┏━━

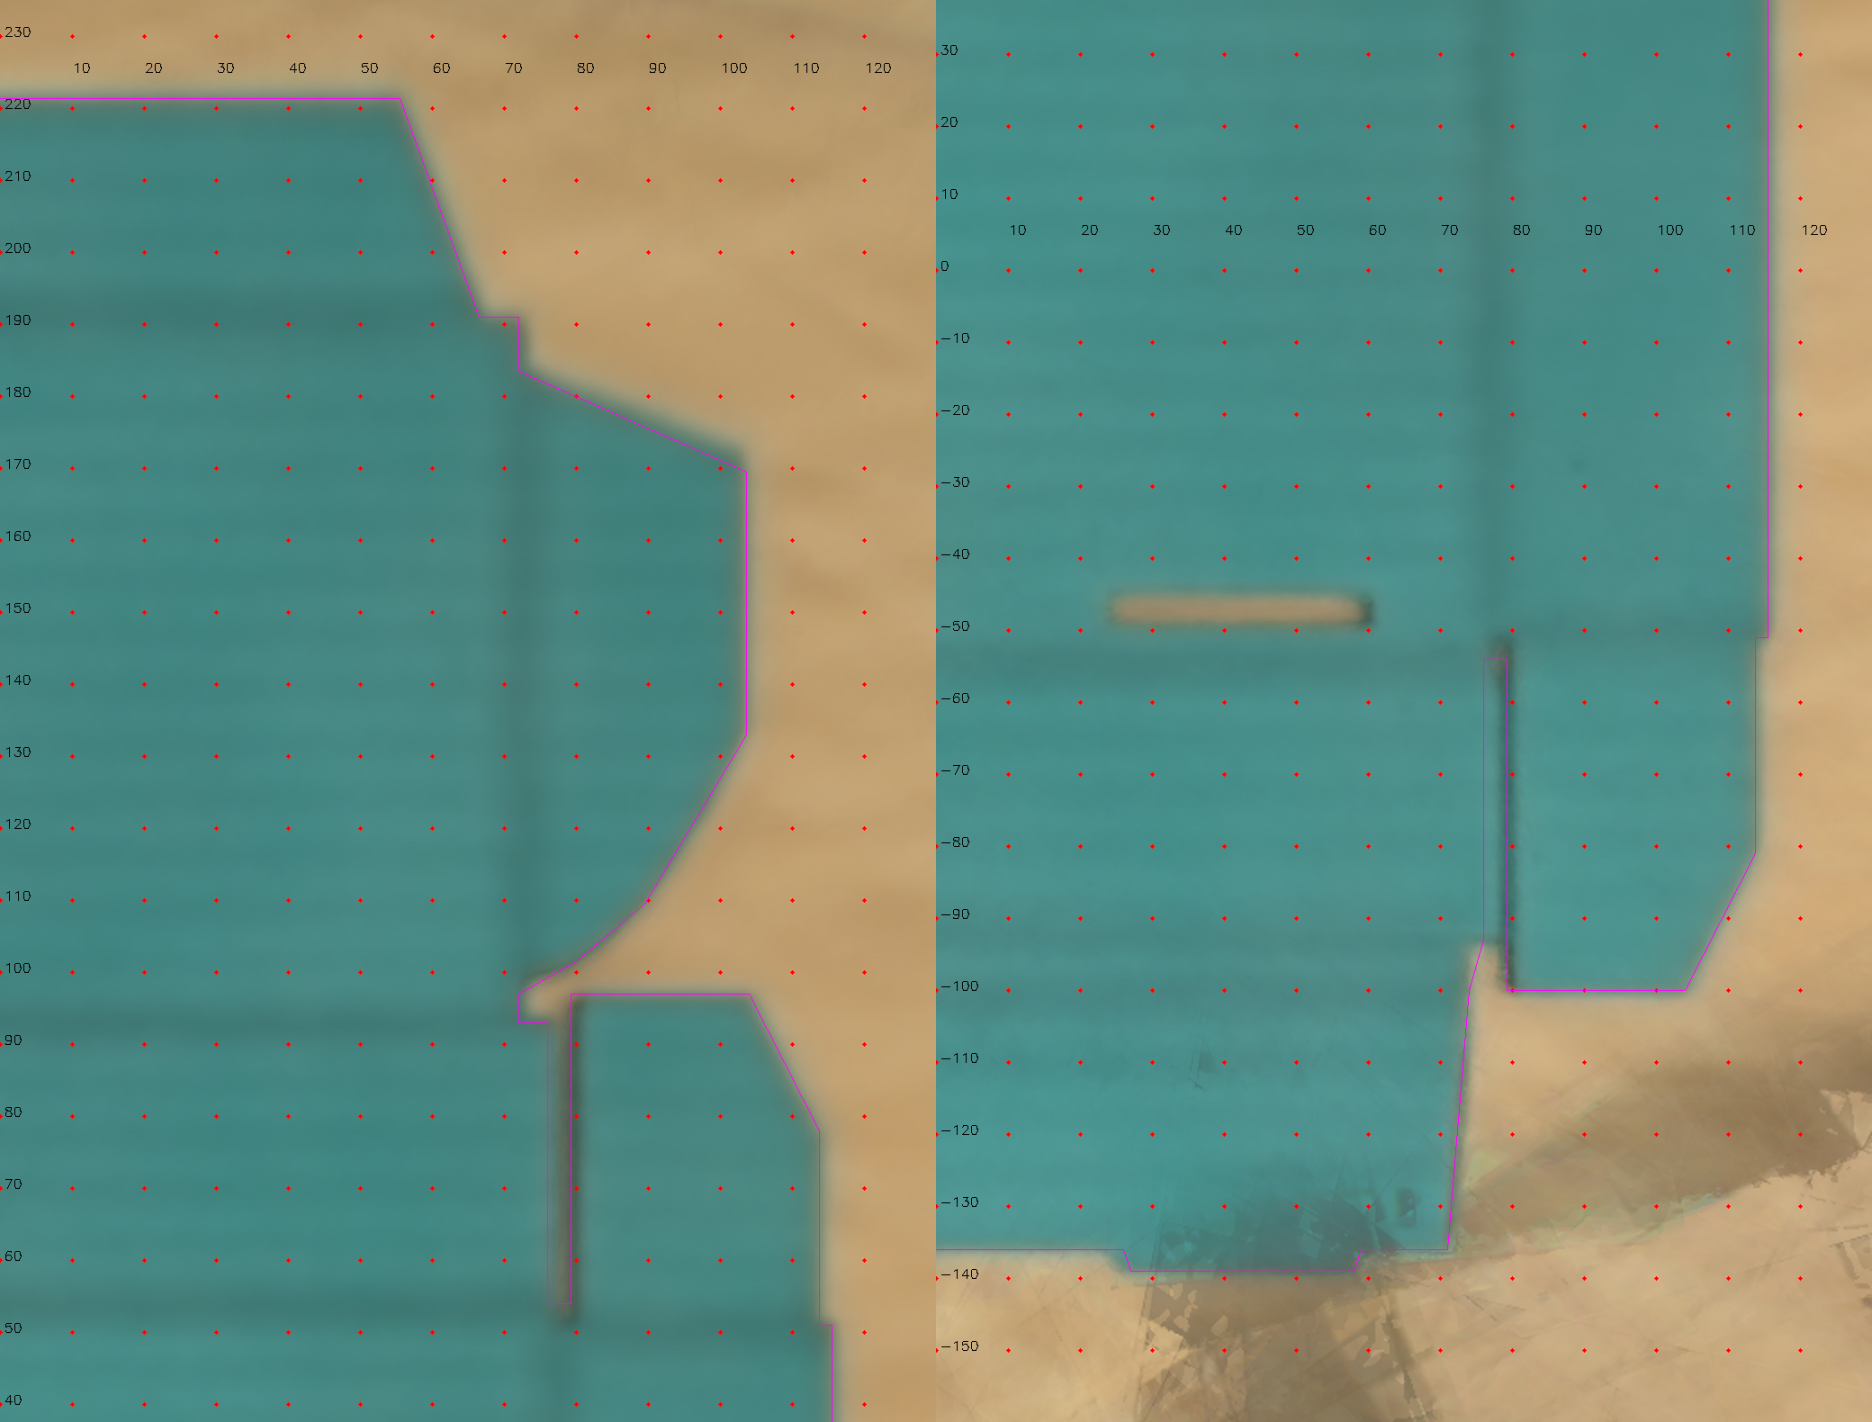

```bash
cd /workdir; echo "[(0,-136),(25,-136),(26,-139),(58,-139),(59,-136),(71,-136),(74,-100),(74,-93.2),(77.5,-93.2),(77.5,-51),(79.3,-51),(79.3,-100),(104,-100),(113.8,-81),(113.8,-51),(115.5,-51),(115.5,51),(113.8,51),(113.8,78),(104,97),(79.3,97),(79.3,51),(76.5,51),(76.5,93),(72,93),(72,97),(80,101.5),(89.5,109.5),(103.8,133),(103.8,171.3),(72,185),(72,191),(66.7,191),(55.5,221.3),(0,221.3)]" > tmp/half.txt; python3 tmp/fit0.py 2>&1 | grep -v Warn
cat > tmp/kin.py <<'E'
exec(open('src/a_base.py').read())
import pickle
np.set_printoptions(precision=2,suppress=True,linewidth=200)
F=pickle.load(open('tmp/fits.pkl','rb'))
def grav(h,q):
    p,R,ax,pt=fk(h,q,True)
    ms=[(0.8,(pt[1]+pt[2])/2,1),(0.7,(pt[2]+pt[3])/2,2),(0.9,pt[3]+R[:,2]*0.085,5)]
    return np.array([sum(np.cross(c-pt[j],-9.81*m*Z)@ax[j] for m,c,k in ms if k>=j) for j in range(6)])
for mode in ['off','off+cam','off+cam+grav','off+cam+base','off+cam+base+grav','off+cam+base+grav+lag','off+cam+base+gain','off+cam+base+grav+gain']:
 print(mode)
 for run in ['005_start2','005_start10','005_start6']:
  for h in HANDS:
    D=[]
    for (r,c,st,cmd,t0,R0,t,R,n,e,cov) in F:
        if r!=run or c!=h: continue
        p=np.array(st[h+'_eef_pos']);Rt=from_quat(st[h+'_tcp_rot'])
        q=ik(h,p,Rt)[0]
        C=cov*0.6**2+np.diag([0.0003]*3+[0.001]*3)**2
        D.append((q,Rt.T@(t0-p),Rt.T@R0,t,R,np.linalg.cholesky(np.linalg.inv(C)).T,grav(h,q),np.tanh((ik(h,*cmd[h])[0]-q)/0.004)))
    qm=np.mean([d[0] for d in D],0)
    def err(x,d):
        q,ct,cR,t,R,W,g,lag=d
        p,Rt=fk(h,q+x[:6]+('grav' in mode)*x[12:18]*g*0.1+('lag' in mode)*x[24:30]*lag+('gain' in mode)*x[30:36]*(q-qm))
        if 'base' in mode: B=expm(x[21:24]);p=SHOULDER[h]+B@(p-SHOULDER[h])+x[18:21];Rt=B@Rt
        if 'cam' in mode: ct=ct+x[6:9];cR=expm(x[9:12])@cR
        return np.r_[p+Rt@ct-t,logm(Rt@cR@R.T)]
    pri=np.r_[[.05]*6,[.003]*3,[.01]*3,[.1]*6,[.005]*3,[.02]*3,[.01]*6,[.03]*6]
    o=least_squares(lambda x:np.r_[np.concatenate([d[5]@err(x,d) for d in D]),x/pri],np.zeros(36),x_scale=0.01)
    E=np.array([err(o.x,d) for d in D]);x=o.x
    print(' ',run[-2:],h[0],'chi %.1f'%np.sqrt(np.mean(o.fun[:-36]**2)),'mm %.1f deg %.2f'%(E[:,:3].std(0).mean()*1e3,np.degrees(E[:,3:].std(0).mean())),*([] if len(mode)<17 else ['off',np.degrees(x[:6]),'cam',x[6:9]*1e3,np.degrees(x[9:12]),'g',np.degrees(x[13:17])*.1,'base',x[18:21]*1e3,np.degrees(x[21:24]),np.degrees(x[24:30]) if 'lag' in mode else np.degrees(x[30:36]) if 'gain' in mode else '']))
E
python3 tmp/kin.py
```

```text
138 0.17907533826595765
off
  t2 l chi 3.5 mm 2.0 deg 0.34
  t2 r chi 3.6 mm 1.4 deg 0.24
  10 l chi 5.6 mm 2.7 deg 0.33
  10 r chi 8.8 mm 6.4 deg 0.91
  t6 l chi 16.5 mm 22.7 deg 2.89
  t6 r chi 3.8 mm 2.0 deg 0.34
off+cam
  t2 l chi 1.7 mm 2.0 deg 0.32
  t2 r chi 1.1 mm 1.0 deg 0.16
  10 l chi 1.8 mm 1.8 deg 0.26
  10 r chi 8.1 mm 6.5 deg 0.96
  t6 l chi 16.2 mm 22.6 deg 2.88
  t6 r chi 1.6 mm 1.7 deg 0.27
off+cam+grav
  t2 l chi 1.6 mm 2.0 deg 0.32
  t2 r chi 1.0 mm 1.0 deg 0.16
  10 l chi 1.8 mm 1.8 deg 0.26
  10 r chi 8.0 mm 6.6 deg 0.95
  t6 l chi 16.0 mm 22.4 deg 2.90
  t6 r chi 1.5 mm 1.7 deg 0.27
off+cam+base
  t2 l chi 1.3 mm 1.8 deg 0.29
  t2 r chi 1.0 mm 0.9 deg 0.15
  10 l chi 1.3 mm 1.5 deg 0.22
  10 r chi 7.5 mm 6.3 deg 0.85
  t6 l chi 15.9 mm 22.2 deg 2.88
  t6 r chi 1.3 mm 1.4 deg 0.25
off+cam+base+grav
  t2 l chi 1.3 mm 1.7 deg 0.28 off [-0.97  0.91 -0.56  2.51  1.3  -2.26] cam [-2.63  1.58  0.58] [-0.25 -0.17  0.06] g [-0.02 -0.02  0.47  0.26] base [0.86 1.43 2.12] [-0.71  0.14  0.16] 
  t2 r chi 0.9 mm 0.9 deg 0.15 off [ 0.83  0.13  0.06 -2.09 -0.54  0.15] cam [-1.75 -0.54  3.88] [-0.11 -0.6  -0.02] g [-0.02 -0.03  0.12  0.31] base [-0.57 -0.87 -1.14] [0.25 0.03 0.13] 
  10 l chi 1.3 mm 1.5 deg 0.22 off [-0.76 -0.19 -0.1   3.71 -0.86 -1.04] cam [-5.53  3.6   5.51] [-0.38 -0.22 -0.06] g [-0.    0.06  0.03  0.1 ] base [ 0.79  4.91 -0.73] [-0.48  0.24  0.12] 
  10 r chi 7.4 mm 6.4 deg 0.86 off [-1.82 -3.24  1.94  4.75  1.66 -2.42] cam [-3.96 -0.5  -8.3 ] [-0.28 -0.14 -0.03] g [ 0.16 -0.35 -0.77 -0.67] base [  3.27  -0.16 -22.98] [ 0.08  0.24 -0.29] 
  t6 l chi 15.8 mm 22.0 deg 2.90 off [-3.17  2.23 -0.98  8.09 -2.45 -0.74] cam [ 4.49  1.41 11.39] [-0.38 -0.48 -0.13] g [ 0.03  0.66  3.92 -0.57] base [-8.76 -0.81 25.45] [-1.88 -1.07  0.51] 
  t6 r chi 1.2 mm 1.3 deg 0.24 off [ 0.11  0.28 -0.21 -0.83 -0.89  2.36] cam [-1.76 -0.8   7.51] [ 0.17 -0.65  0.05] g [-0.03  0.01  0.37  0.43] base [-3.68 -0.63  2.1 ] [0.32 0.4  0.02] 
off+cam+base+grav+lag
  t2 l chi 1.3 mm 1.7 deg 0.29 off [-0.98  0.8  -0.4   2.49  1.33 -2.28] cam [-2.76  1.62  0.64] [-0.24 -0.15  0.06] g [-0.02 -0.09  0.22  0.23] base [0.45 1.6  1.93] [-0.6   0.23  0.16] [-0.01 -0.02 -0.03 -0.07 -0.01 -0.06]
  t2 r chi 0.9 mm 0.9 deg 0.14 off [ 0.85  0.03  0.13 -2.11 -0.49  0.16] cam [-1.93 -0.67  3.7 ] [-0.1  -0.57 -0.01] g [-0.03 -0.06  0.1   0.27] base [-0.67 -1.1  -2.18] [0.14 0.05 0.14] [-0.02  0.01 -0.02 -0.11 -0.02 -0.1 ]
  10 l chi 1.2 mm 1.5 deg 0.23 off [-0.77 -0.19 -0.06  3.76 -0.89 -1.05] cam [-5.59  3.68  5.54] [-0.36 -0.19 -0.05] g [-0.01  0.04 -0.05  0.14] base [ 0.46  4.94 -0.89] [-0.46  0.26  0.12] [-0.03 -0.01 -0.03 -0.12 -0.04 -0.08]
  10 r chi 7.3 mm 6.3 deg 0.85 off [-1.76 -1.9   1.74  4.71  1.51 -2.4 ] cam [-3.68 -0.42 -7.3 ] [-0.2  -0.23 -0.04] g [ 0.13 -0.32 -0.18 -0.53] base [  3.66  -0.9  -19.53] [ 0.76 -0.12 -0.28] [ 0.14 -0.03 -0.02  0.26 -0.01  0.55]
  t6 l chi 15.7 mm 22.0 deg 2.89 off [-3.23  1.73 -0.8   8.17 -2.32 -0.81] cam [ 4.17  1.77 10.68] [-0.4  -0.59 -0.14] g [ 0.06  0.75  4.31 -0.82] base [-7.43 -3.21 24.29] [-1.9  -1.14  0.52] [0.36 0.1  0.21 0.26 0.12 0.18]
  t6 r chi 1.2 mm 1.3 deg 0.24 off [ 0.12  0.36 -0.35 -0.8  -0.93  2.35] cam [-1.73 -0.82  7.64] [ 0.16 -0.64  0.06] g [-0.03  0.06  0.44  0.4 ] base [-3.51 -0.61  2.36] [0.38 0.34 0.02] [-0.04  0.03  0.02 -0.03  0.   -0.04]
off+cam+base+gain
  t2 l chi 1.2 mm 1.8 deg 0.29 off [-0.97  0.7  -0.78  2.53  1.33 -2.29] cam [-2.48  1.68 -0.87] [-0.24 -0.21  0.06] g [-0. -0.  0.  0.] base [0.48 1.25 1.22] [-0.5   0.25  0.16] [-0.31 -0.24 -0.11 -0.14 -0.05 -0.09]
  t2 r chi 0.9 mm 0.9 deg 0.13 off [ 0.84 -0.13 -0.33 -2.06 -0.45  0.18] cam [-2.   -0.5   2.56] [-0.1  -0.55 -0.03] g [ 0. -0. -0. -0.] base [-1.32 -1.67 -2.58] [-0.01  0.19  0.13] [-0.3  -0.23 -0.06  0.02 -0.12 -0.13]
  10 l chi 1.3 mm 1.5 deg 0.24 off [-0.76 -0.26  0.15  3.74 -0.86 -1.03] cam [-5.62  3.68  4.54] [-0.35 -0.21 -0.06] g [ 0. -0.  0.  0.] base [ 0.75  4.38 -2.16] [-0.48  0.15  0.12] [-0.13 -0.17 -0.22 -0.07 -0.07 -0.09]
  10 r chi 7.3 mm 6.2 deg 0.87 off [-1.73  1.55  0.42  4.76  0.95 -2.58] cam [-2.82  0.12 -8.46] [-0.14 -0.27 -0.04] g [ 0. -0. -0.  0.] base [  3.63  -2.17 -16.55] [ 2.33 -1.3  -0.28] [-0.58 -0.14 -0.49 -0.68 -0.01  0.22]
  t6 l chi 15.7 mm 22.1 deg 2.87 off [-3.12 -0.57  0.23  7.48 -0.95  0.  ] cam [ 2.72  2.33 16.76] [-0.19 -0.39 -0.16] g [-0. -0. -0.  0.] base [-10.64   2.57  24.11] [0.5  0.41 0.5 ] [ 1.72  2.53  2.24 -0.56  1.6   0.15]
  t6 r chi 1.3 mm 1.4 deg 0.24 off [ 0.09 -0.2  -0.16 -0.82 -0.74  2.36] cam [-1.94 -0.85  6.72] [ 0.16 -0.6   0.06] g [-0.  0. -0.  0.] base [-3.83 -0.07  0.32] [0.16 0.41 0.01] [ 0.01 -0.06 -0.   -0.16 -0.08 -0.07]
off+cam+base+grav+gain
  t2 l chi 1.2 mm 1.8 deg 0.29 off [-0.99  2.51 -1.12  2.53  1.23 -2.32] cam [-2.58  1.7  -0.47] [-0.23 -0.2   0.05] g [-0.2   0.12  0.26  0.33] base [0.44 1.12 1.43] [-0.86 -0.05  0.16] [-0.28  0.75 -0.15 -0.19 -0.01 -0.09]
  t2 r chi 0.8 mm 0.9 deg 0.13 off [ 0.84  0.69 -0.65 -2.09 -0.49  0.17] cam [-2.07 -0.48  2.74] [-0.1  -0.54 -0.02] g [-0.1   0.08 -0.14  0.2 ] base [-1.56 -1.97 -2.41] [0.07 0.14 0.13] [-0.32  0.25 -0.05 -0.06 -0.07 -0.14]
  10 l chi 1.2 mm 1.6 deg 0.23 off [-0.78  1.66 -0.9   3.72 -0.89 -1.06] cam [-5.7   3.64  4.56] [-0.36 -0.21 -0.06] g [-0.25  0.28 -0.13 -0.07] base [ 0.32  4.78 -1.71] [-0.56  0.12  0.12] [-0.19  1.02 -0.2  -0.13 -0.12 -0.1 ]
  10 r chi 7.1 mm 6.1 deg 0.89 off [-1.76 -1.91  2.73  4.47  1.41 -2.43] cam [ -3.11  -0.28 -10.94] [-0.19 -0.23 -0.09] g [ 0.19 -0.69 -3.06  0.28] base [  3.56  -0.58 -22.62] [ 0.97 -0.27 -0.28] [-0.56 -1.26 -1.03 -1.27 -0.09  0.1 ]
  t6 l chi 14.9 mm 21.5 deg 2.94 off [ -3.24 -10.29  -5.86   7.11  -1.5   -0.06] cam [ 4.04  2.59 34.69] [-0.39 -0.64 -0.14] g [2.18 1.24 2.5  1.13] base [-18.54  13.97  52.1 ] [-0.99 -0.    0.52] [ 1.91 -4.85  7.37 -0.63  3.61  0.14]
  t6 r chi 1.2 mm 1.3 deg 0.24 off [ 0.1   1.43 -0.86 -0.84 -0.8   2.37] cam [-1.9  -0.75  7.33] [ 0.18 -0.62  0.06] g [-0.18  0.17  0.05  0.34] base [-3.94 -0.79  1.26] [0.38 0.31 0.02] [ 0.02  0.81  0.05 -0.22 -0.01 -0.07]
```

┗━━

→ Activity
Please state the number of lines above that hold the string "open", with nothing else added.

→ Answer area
2